Sur le qui-vive, il s’approcha de la porte du temple et la poussa lentement, l’obscurité l’empêchait de distinguer les courbures de la pièce, le contraignant à s’orienter à tâtons à travers les couloirs poussiéreux aux tapisseries arachnéennes. Un grincement métallique fit chanter les gonds rouillés, l’immortel serra les dents en oyant ce concert de crissement et pesta contre son imprudence, il devait pourtant se douter de l’état des charnières après tout ce temps. En dépit de cette infortune, il ne perçut aucun autre bruissement, ce qui le rassura, et passa la tête par l’ouverture. Une lueur subtile brillait aux confins de la chapelle, un cierge brûlait, seul, sur l’autel consacré à l’ancêtre de l’humanité. Des survivants ? Cela ne parut guère probable. Kapris s’engagea à travers la porte lorsqu’il fut saisi au cou par une énorme patte velue. Une bête l’avait suivi jusqu’ici, silencieuse. La force prodigieuse du monstre souleva l’homme sans effort, le maintenant en l’air d’un seul bras. Des griffes acérées vinrent labourer les chairs de ce dernier, transperçant les tissus de sa tunique déjà souillés de sang. Les membres tremblants et les muscles gonflés, il glissa avec difficulté une main à sa ceinture, pour toucher le pommeau d’un poignard du bout des doigts. Le temps jouait contre lui, déjà, sa perception de la réalité s’estompait, l’inconscience le guettait. Jouant d’un mouvement de balancier, sa main se referma sur la garde de l’arme qu’il planta entre les côtes saillantes de la bête.
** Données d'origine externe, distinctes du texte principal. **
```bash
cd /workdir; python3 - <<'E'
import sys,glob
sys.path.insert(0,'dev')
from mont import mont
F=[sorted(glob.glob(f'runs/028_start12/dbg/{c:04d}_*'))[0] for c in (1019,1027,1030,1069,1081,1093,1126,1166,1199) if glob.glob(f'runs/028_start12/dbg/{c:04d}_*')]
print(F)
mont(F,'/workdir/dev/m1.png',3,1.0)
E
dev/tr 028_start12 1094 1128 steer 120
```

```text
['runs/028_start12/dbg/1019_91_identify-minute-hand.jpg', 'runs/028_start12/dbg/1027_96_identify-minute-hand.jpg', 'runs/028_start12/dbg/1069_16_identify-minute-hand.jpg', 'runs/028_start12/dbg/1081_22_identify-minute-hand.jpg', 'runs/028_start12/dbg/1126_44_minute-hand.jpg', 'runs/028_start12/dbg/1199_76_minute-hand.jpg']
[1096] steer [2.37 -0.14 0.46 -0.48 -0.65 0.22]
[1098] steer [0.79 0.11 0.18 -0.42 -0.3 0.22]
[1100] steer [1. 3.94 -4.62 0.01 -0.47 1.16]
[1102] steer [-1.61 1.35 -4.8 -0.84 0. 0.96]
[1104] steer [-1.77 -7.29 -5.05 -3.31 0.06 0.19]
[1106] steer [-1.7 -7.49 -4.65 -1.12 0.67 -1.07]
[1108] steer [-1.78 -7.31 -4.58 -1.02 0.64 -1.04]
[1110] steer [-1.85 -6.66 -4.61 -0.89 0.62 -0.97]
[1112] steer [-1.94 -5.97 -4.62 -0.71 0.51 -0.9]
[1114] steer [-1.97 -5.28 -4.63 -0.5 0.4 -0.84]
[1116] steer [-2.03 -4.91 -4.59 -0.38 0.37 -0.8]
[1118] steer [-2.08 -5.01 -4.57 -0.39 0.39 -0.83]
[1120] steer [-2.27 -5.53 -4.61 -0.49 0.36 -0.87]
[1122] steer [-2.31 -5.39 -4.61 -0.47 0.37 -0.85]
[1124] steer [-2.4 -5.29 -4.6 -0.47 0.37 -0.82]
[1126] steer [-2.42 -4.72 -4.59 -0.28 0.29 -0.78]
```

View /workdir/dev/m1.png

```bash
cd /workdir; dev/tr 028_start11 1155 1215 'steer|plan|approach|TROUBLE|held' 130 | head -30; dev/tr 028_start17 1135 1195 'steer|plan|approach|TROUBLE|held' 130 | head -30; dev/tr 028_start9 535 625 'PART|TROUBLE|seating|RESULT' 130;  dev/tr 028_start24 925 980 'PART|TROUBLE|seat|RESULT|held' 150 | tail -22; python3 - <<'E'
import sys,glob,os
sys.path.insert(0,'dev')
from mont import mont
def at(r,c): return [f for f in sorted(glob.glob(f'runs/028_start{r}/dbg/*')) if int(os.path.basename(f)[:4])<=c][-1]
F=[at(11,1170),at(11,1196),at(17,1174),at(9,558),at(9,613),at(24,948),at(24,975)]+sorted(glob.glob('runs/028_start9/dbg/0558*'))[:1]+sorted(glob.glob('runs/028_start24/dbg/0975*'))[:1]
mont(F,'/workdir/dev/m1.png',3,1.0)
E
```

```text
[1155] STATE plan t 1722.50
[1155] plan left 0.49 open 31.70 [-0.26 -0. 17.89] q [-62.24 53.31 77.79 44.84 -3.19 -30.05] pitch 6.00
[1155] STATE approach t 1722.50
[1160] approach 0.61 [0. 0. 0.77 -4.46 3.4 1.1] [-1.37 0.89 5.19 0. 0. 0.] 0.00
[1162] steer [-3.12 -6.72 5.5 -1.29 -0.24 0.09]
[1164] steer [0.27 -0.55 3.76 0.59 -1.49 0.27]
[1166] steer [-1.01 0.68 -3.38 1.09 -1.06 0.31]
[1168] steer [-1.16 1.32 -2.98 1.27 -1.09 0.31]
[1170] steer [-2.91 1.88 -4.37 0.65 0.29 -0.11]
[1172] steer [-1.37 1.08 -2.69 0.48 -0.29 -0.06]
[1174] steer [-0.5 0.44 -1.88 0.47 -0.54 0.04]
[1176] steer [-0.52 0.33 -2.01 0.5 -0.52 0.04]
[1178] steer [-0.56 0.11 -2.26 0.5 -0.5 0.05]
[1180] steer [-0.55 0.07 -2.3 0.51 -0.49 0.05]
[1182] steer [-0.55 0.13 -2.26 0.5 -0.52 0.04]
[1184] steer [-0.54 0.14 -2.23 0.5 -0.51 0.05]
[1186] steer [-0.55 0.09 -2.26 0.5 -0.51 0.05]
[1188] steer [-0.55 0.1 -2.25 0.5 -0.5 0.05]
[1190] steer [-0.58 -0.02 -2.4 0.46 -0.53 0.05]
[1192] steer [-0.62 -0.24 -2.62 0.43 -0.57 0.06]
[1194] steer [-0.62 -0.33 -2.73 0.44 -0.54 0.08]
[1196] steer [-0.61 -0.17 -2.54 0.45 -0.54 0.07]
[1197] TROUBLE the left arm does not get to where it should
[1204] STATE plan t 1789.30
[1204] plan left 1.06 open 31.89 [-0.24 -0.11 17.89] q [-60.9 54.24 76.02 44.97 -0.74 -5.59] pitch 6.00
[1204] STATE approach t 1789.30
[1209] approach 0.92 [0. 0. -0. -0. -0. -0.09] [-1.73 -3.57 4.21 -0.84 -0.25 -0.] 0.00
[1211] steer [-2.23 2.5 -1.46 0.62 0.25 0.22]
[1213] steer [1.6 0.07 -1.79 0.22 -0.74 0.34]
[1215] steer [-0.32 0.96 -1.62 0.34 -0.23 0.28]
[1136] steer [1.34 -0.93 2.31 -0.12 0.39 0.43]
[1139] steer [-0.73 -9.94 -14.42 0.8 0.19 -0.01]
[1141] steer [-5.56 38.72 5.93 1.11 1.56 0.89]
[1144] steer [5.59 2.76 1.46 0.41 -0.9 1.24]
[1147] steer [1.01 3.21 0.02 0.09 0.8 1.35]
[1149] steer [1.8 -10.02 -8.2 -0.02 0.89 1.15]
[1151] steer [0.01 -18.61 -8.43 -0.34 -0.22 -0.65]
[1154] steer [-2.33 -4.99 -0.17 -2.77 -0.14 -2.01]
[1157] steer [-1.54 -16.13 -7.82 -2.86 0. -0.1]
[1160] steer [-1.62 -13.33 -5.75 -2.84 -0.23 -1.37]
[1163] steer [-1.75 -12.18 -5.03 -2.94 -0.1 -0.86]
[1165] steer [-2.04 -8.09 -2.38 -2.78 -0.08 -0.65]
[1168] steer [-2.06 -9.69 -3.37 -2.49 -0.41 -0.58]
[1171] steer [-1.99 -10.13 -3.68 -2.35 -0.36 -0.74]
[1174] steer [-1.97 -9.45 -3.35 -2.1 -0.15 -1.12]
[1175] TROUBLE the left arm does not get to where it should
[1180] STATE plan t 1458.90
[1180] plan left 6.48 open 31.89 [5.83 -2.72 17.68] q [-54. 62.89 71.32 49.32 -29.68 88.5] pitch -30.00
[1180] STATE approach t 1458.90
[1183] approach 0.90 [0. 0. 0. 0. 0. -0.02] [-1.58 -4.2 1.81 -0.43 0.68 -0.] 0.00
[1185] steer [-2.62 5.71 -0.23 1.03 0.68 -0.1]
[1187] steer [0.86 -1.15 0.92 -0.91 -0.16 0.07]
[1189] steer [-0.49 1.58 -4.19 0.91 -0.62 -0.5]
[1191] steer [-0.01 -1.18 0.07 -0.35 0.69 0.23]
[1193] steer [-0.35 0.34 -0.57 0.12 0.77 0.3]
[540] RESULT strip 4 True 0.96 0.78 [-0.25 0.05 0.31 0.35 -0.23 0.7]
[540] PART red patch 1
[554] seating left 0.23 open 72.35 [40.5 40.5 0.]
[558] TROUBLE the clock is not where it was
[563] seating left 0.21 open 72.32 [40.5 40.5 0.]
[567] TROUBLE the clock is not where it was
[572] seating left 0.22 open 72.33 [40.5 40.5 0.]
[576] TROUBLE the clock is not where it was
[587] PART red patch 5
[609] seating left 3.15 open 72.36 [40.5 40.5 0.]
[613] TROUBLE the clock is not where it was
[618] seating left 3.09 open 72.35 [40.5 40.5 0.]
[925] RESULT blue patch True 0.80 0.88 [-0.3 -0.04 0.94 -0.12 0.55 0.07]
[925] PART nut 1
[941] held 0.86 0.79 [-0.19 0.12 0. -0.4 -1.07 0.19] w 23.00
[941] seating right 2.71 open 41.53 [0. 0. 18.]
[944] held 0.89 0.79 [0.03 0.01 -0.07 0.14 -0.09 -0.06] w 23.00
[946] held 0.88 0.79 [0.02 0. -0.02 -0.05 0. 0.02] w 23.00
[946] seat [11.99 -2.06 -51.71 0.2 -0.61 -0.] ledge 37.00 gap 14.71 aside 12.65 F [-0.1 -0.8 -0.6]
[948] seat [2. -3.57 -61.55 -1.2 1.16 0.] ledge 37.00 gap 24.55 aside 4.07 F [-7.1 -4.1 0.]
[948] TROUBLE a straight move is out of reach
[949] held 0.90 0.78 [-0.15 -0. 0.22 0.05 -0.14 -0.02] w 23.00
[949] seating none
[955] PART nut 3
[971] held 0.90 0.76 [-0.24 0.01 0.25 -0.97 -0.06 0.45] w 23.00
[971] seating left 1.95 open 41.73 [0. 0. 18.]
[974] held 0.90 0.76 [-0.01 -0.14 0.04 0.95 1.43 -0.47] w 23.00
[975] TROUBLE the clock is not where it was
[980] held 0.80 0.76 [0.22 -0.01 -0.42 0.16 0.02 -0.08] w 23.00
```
Il parvint à se défaire de l’emprise qui le strangulait et tomba sur le sol en dalle de pierre, mais n’eut guère le temps de reprendre son souffle, écrasé sous le poids d’une patte le comprimant face contre terre. Un rire inhumain retentit des entrailles de la bête victorieuse, elle s’apprêta à donner le coup de grâce, mais fut interrompu. Des bruits de pas retentirent contre les voûtes en berceau brisé, se rapprochant sans hâte de l’ancien chevalier.